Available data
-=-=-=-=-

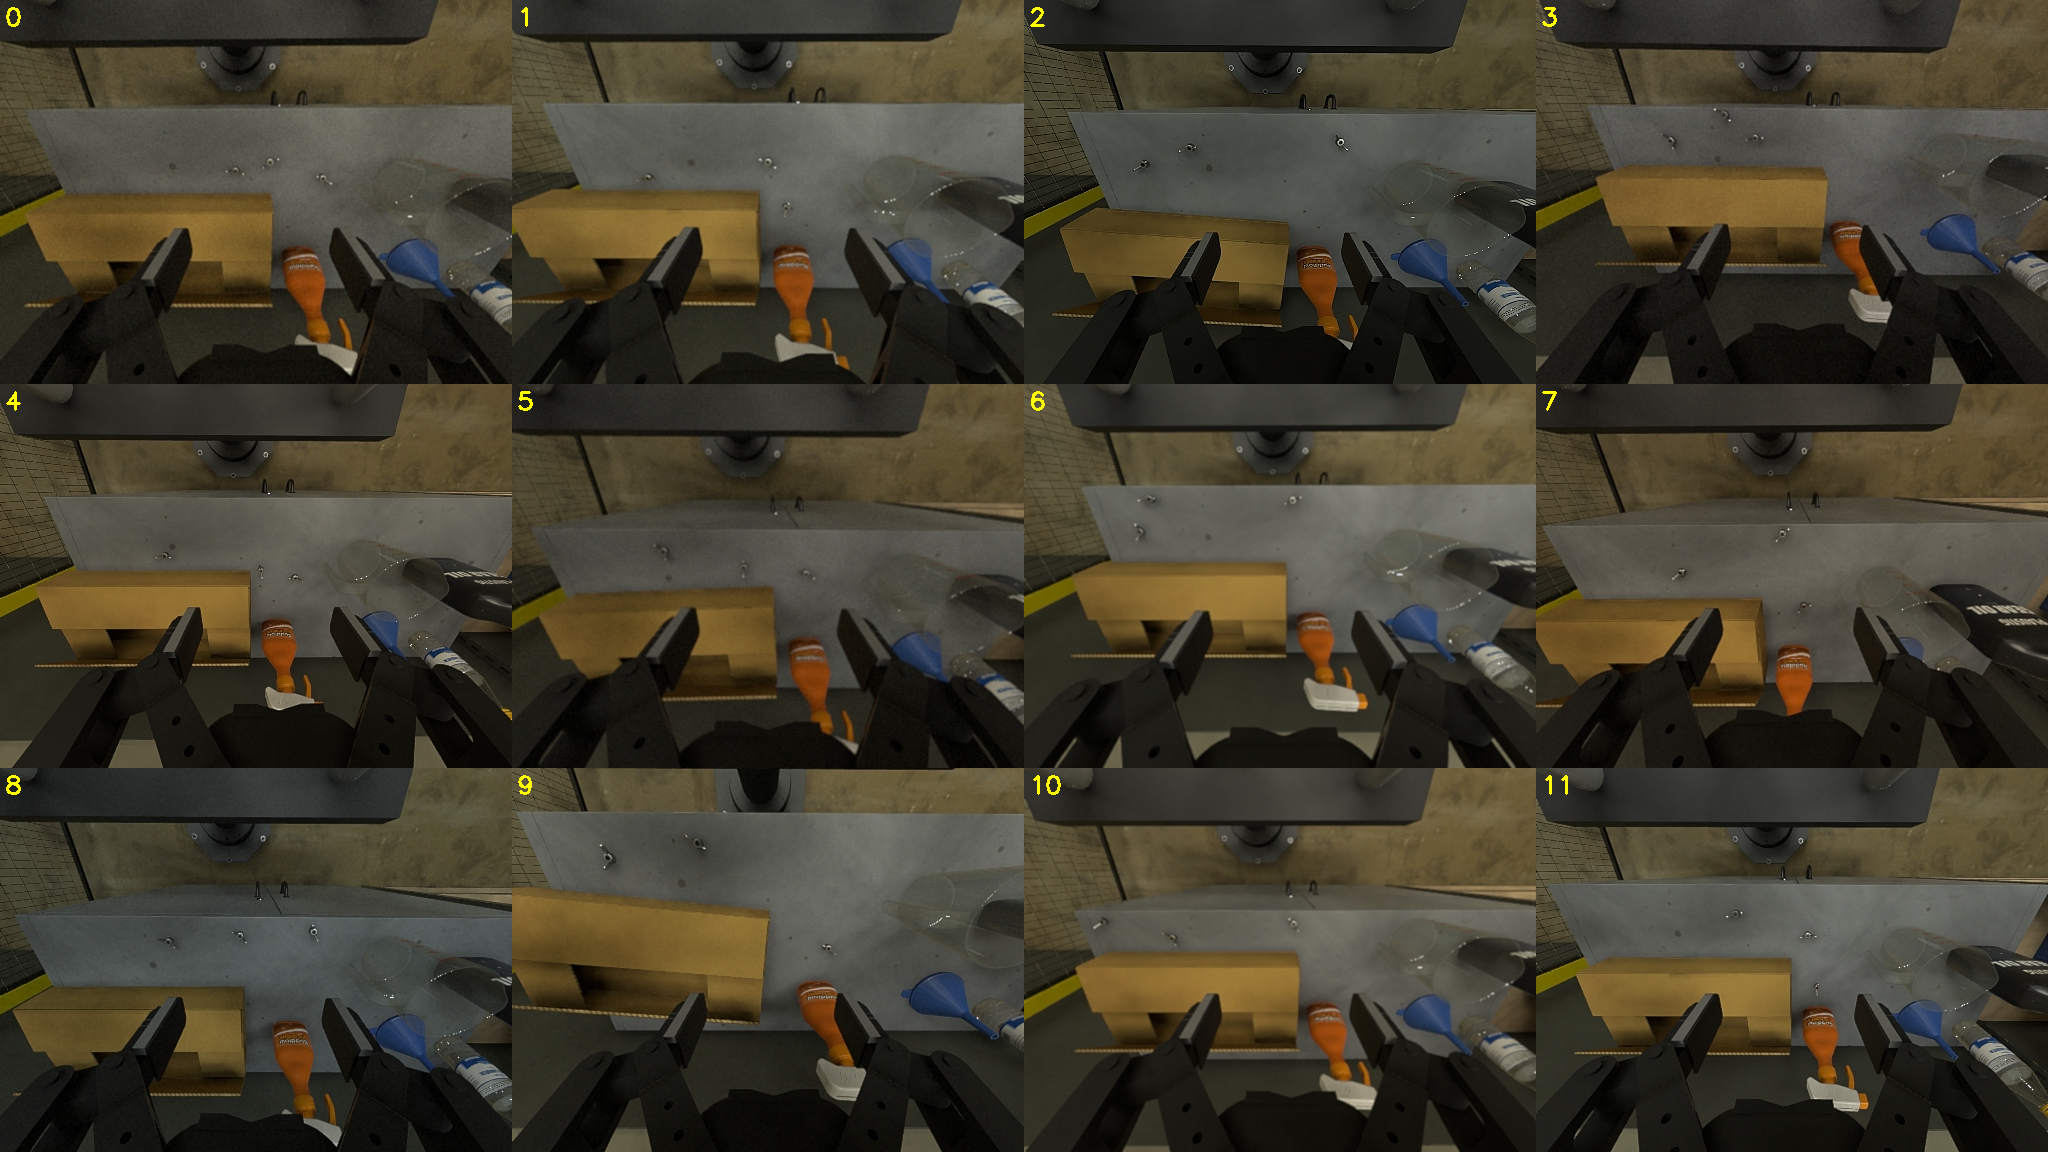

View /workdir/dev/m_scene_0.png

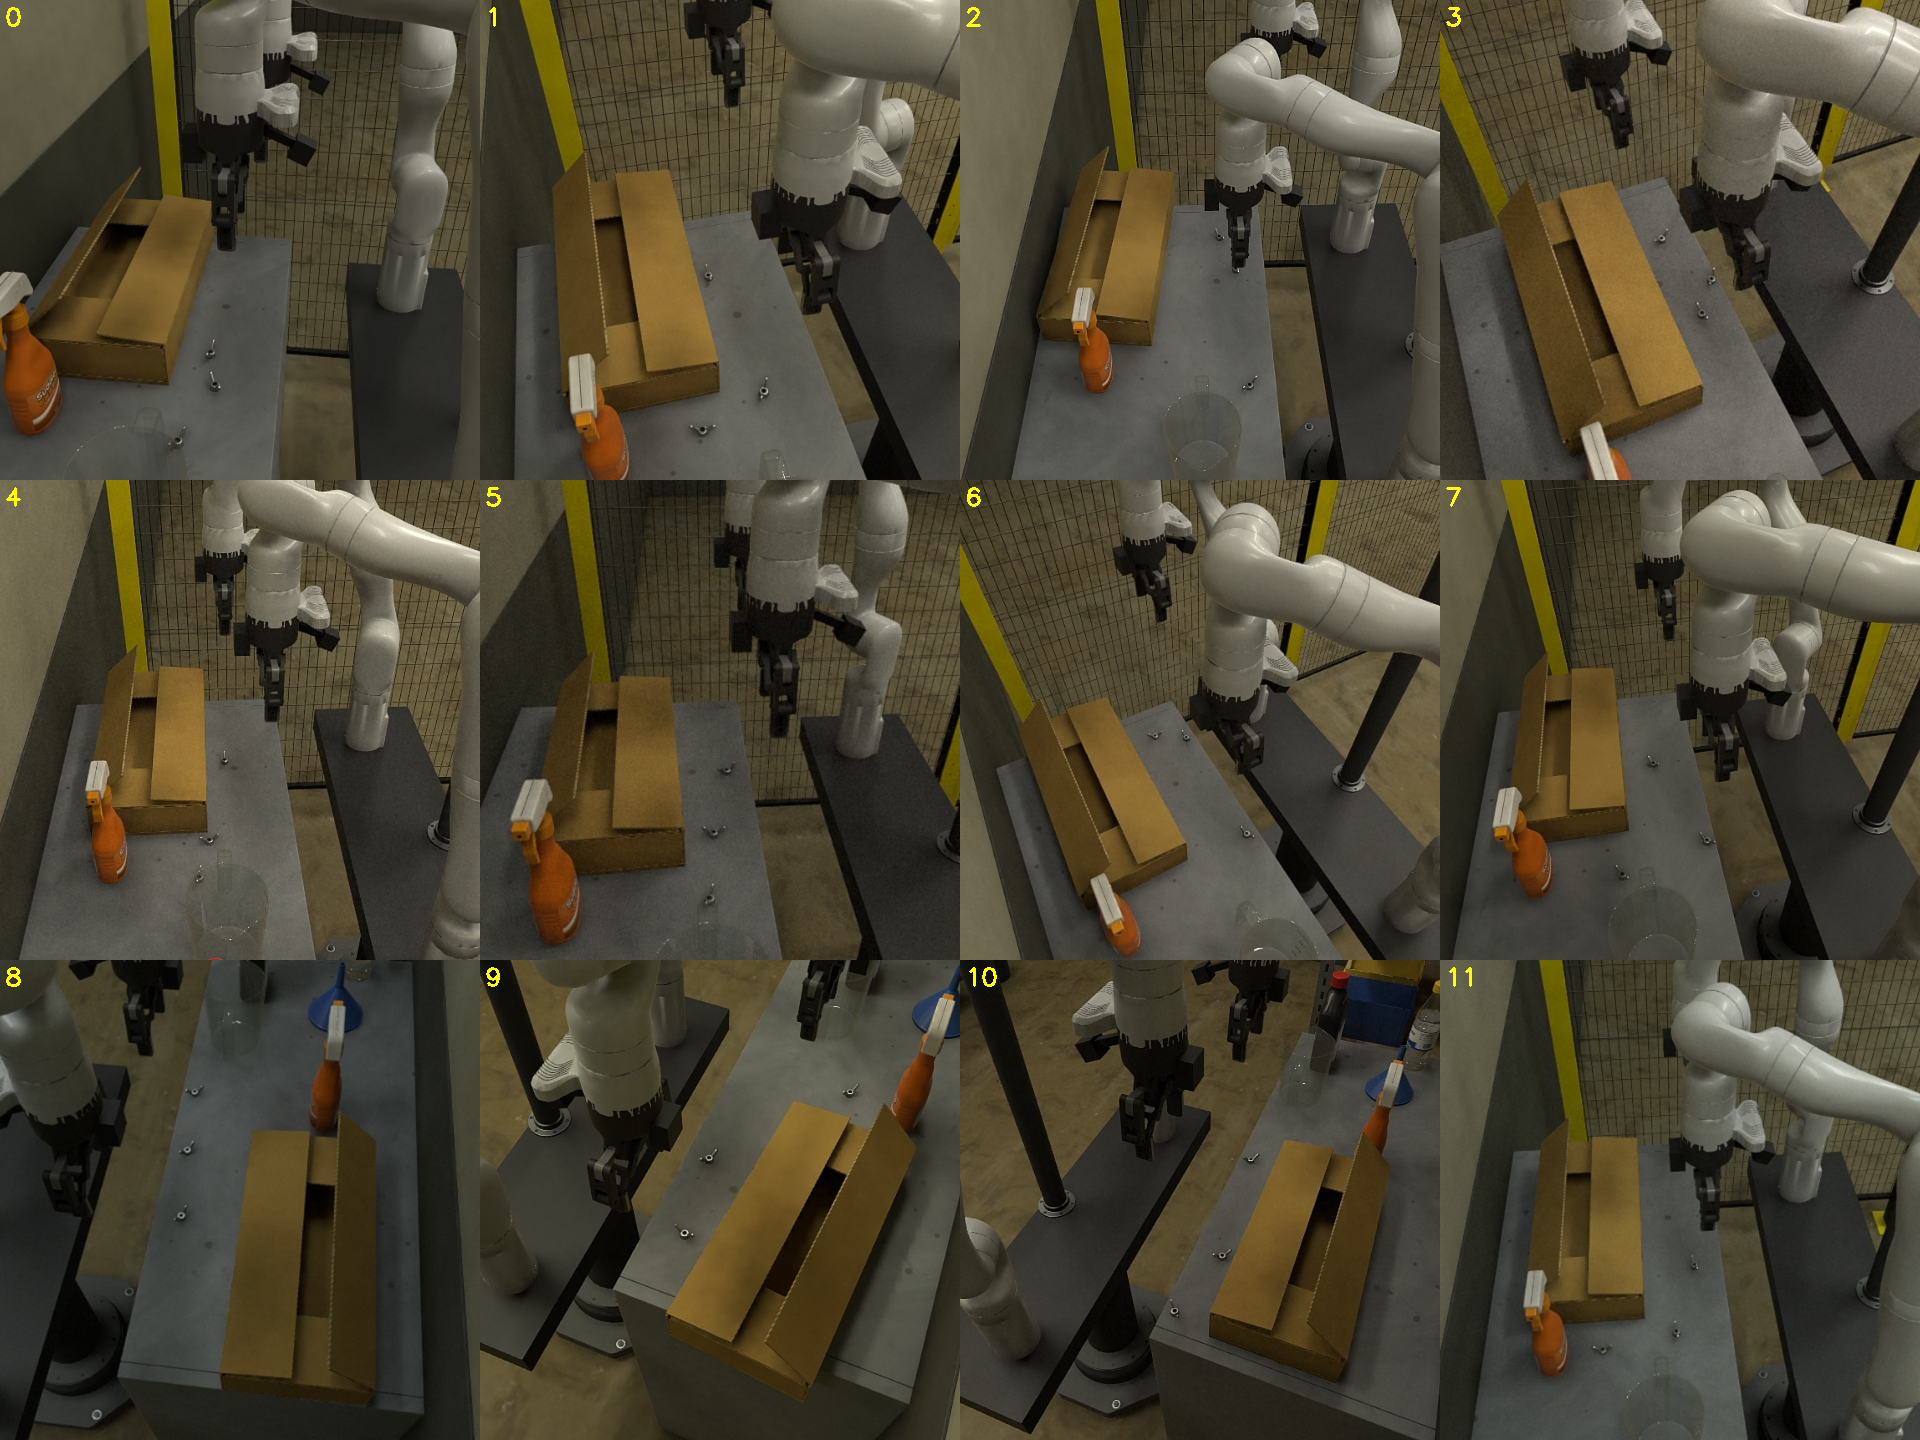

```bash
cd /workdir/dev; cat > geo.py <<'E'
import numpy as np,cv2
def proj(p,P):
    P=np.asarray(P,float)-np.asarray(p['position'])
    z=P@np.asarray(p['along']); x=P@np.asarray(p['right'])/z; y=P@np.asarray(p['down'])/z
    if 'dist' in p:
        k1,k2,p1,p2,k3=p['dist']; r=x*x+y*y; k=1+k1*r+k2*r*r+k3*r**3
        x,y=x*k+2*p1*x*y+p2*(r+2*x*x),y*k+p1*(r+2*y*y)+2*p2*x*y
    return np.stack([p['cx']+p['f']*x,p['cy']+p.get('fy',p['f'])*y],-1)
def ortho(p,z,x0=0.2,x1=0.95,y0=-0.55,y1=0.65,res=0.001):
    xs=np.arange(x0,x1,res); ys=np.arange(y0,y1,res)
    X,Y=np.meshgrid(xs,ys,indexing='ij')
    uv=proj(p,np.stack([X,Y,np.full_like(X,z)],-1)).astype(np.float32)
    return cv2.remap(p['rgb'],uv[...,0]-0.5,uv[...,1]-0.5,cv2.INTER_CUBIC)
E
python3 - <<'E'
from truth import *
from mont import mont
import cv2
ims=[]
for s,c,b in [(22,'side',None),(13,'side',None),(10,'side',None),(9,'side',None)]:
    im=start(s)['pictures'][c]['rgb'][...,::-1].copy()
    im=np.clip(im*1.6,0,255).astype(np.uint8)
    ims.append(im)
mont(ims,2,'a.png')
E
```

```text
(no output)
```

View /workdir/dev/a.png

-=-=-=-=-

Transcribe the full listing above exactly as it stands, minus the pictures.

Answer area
View /workdir/dev/m_scene_0.png


```bash
cd /workdir/dev; cat > geo.py <<'E'
import numpy as np,cv2
def proj(p,P):
    P=np.asarray(P,float)-np.asarray(p['position'])
    z=P@np.asarray(p['along']); x=P@np.asarray(p['right'])/z; y=P@np.asarray(p['down'])/z
    if 'dist' in p:
        k1,k2,p1,p2,k3=p['dist']; r=x*x+y*y; k=1+k1*r+k2*r*r+k3*r**3
        x,y=x*k+2*p1*x*y+p2*(r+2*x*x),y*k+p1*(r+2*y*y)+2*p2*x*y
    return np.stack([p['cx']+p['f']*x,p['cy']+p.get('fy',p['f'])*y],-1)
def ortho(p,z,x0=0.2,x1=0.95,y0=-0.55,y1=0.65,res=0.001):
    xs=np.arange(x0,x1,res); ys=np.arange(y0,y1,res)
    X,Y=np.meshgrid(xs,ys,indexing='ij')
    uv=proj(p,np.stack([X,Y,np.full_like(X,z)],-1)).astype(np.float32)
    return cv2.remap(p['rgb'],uv[...,0]-0.5,uv[...,1]-0.5,cv2.INTER_CUBIC)
E
python3 - <<'E'
from truth import *
from mont import mont
import cv2
ims=[]
for s,c,b in [(22,'side',None),(13,'side',None),(10,'side',None),(9,'side',None)]:
    im=start(s)['pictures'][c]['rgb'][...,::-1].copy()
    im=np.clip(im*1.6,0,255).astype(np.uint8)
    ims.append(im)
mont(ims,2,'a.png')
E
```

```text
(no output)
```

View /workdir/dev/a.png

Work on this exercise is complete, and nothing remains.